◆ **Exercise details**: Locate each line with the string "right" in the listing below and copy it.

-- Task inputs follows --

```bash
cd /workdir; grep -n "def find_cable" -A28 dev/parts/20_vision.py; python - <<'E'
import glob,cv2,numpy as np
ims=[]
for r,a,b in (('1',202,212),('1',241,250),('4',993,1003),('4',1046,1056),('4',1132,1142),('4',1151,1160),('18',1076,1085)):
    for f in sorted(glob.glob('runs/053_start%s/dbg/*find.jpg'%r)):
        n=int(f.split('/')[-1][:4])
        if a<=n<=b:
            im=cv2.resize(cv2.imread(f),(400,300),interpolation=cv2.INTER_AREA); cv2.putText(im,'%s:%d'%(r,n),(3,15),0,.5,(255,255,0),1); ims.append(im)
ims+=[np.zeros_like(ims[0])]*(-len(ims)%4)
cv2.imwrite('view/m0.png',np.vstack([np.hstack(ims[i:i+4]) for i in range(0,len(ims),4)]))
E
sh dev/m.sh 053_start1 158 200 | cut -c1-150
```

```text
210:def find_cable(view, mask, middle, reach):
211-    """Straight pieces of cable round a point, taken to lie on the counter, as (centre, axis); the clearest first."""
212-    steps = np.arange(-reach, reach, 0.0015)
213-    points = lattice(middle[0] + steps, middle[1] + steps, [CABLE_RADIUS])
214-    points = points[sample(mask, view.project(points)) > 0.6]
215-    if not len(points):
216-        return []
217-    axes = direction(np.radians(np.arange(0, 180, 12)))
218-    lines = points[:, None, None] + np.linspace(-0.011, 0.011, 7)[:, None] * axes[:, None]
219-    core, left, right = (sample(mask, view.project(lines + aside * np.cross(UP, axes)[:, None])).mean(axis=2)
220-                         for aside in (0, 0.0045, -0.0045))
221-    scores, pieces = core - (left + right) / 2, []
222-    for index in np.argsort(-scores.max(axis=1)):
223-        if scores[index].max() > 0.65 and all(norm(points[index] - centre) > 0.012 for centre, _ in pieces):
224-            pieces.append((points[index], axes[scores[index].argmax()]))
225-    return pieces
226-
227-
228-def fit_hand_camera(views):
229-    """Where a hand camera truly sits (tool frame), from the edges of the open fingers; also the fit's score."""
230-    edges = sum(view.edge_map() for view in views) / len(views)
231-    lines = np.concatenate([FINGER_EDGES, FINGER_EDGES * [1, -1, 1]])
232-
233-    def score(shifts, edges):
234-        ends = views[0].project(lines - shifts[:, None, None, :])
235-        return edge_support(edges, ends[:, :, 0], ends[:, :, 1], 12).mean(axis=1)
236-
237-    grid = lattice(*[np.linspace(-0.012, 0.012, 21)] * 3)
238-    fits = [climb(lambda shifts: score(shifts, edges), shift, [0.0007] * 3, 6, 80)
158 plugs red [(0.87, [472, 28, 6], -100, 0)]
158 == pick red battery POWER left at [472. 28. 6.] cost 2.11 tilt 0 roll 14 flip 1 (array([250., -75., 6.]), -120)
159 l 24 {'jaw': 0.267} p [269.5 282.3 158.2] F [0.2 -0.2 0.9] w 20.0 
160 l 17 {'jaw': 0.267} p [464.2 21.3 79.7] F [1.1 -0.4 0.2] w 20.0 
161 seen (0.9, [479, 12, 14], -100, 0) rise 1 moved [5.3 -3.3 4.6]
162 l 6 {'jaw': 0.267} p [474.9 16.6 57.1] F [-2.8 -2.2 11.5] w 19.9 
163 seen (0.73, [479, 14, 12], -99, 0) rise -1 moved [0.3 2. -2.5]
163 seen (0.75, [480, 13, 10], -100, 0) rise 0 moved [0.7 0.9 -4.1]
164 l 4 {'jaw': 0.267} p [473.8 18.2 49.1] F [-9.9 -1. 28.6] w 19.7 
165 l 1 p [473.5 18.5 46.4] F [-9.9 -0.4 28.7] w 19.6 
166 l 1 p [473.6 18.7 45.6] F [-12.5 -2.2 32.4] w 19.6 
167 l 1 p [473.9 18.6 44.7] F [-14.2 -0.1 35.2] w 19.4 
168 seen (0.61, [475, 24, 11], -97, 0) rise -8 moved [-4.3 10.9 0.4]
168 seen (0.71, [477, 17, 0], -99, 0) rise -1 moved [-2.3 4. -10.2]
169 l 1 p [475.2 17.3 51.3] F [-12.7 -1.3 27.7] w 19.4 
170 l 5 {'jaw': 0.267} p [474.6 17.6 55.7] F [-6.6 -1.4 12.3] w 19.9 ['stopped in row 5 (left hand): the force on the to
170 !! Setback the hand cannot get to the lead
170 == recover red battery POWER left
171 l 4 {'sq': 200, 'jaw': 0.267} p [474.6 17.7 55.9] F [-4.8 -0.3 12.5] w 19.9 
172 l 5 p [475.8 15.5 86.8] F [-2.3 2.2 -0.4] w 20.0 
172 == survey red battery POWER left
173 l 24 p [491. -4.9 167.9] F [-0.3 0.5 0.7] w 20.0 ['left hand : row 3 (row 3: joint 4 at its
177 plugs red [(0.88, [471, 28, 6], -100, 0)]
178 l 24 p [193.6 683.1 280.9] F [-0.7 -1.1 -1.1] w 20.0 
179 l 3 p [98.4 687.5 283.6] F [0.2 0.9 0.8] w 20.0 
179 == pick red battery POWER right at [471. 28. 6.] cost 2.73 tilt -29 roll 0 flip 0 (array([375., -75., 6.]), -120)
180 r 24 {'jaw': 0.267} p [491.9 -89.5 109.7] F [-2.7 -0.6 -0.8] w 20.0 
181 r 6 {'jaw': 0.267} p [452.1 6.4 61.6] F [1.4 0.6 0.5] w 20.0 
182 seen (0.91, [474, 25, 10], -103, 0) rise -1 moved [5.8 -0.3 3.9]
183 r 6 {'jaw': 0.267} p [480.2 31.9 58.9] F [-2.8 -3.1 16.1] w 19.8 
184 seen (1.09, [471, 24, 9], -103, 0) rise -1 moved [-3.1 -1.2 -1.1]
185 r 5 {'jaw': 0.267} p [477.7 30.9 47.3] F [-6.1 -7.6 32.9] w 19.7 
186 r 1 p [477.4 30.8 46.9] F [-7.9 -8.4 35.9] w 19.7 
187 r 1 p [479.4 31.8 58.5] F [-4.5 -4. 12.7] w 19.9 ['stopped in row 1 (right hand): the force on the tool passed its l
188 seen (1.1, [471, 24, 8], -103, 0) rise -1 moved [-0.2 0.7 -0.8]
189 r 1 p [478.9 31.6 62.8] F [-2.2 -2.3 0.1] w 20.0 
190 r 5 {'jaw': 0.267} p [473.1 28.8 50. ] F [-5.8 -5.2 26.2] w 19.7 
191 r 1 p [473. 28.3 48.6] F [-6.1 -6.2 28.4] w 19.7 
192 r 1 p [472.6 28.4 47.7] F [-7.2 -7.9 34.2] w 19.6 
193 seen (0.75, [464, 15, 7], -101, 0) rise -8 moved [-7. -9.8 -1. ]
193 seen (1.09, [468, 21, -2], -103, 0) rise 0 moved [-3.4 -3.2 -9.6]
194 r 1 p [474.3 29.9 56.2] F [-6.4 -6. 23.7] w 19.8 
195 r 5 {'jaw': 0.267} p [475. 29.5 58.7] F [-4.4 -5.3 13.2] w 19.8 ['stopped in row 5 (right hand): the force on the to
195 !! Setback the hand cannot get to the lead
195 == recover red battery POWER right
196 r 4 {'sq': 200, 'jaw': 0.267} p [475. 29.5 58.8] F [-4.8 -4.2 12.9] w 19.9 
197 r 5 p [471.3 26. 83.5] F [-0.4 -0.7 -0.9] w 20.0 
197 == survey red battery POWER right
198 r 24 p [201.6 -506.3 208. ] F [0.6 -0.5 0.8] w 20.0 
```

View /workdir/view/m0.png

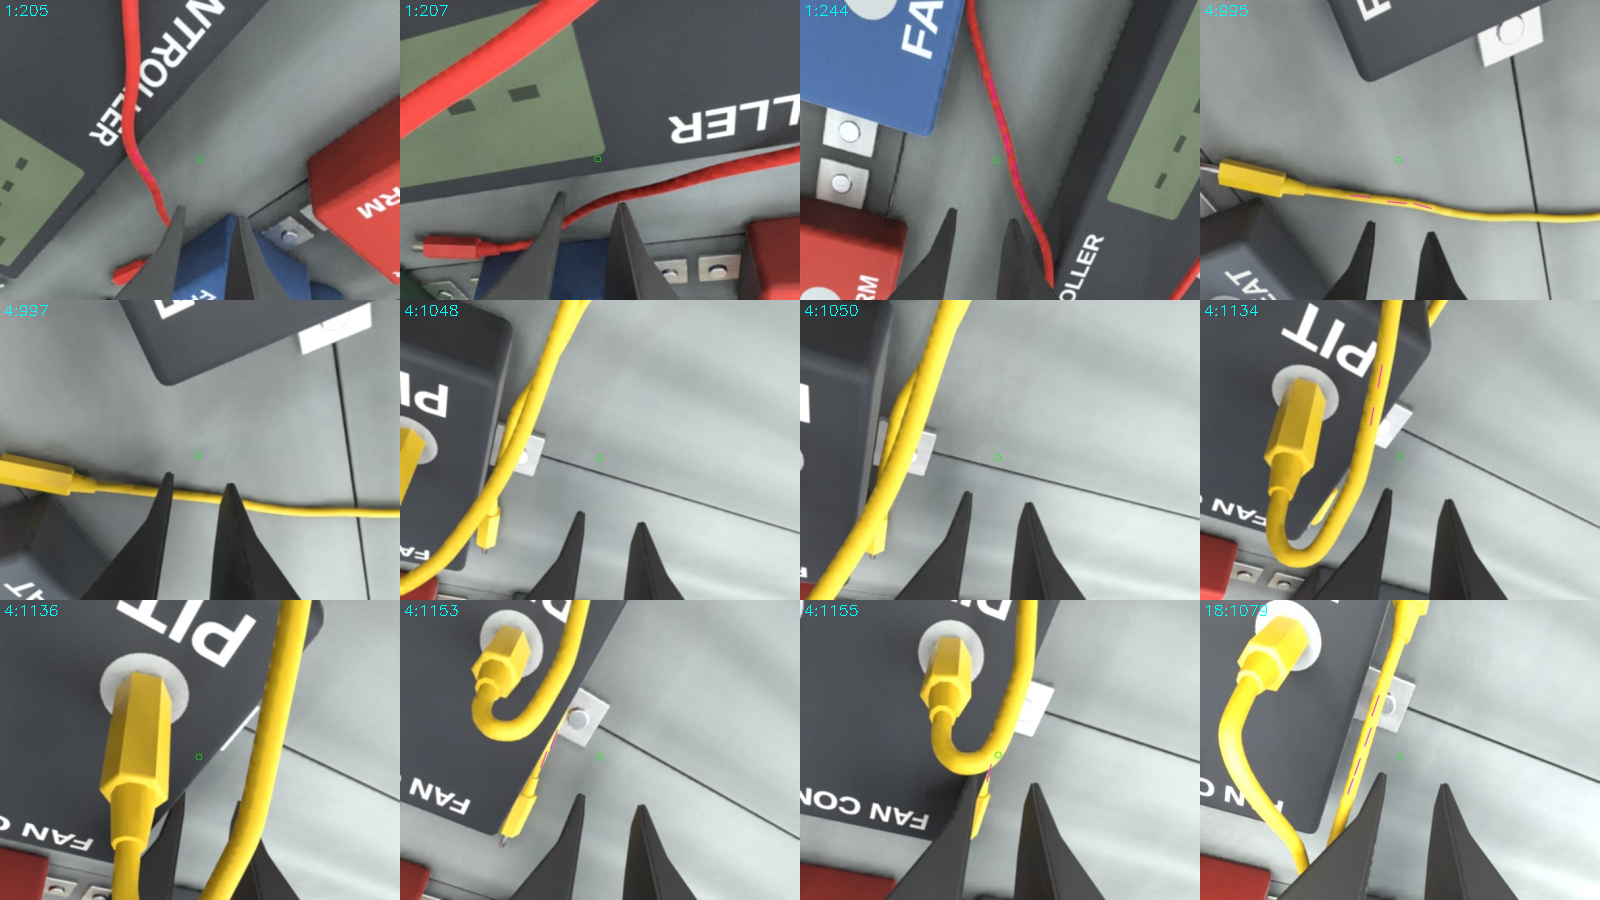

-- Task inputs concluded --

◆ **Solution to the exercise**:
219-    core, left, right = (sample(mask, view.project(lines + aside * np.cross(UP, axes)[:, None])).mean(axis=2)
221-    scores, pieces = core - (left + right) / 2, []
179 == pick red battery POWER right at [471. 28. 6.] cost 2.73 tilt -29 roll 0 flip 0 (array([375., -75., 6.]), -120)
187 r 1 p [479.4 31.8 58.5] F [-4.5 -4. 12.7] w 19.9 ['stopped in row 1 (right hand): the force on the tool passed its l
195 r 5 {'jaw': 0.267} p [475. 29.5 58.7] F [-4.4 -5.3 13.2] w 19.8 ['stopped in row 5 (right hand): the force on the to
195 == recover red battery POWER right
197 == survey red battery POWER right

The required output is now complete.